Invited Talk 4
In his talk, Professor Plamondon first introduced his research interests and the projects that are ongoing in his research group. His work is focused on developing and analyzing the modeling of trajectory perception and human movement generation, with applications to automatic processing of handwriting. This includes applications to biometry (signature verification), recognition (online handwriting processing), education (handwriting learning tools), biomedical (neuromuscular condition evaluation), and model-based document preprocessing.

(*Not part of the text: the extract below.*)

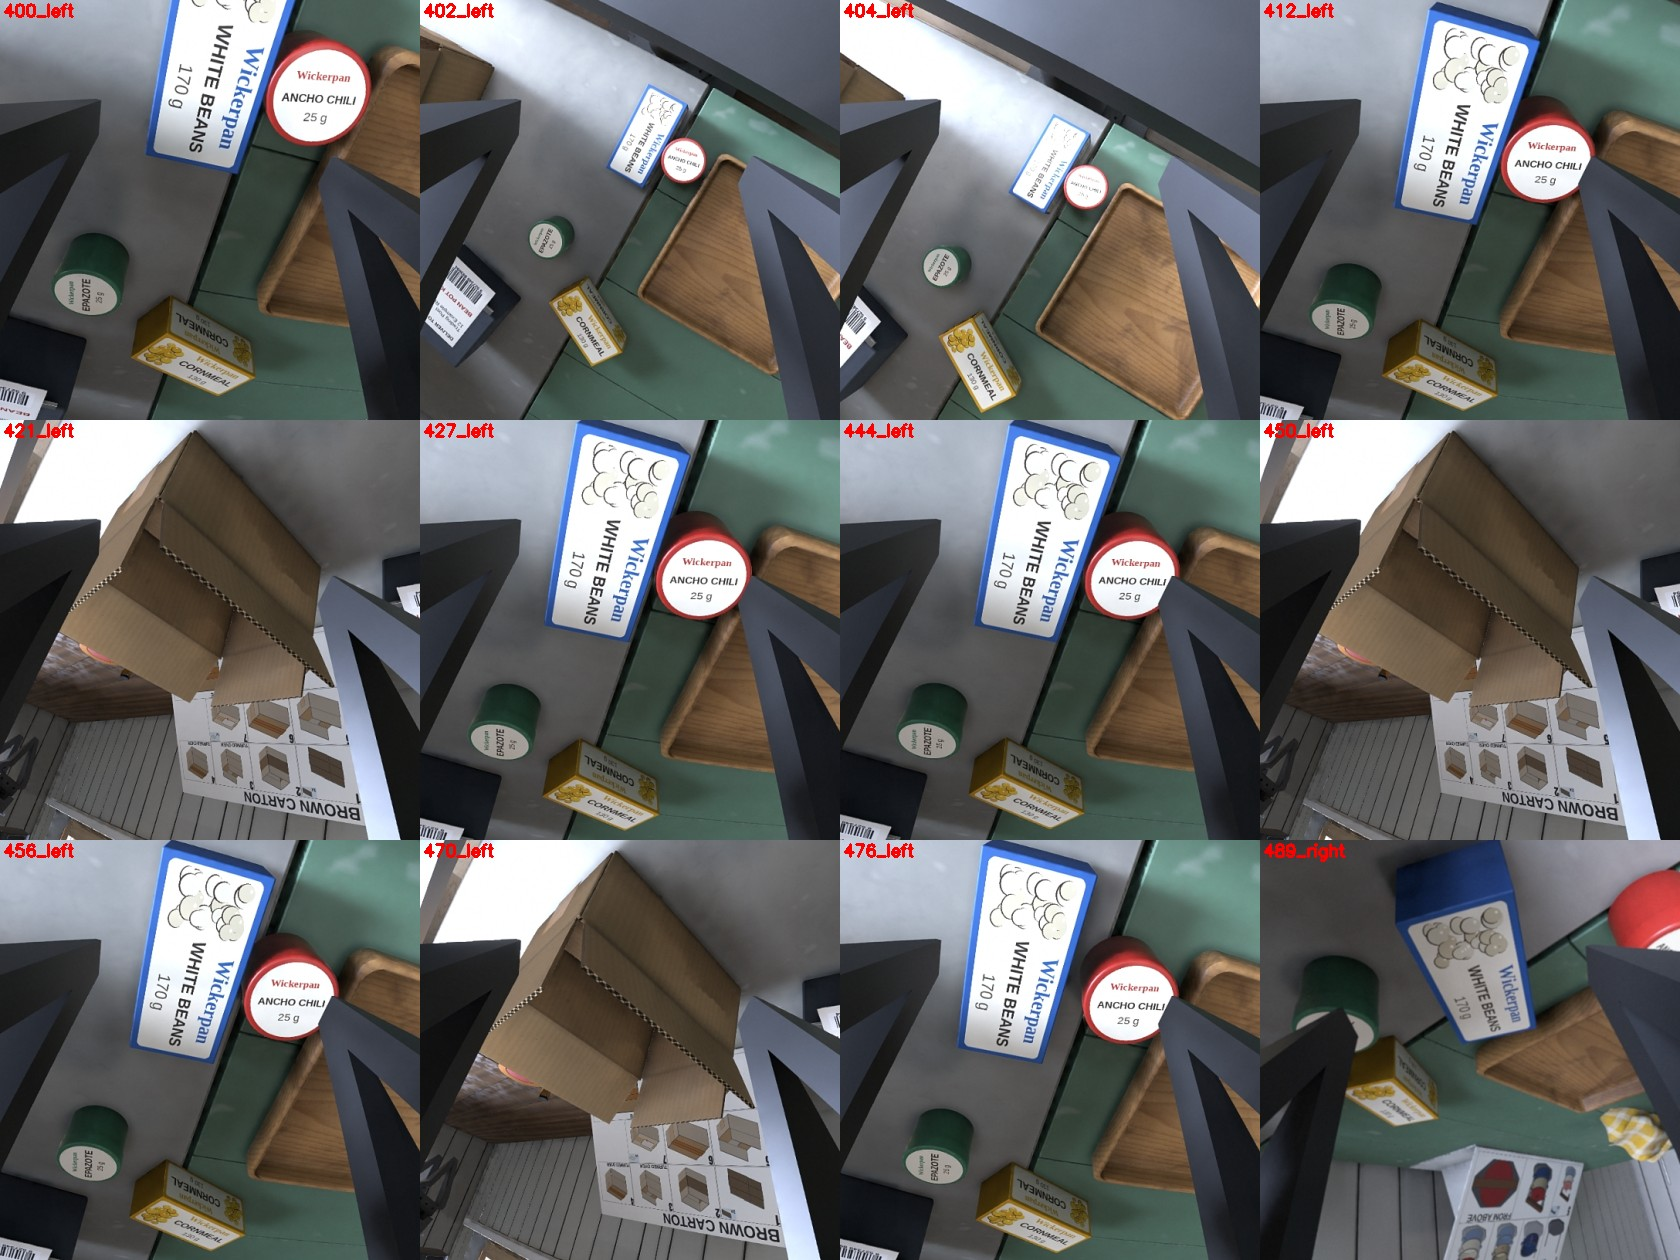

The audience was then presented the definition of a stroke and its properties. Professor Plamondon insisted on the speed accuracy trade-offs, that is, the spatial accuracy and the temporal accuracy. This led to a short introduction to the kinematic theory, which states that there is a synergy between two competing systems in order to perform strokes: The agonist system, which works in the direction of the performed movement, and the antagonist system that works in the opposite direction. Knowing that the impulse response of the neuromuscular system has a lognormal profile, the combination of those competing systems leads to a delta-lognormal velocity profile, which can be modeled by seven parameters. Those parameters can be extracted from acquired delta-lognormal profiles by algorithms developed by Professor Plamondon and his team. He described the first algorithms that were developed for that purpose as well as the recently developed ones. He also presented an evaluation methodology to assess the performance of those algorithms.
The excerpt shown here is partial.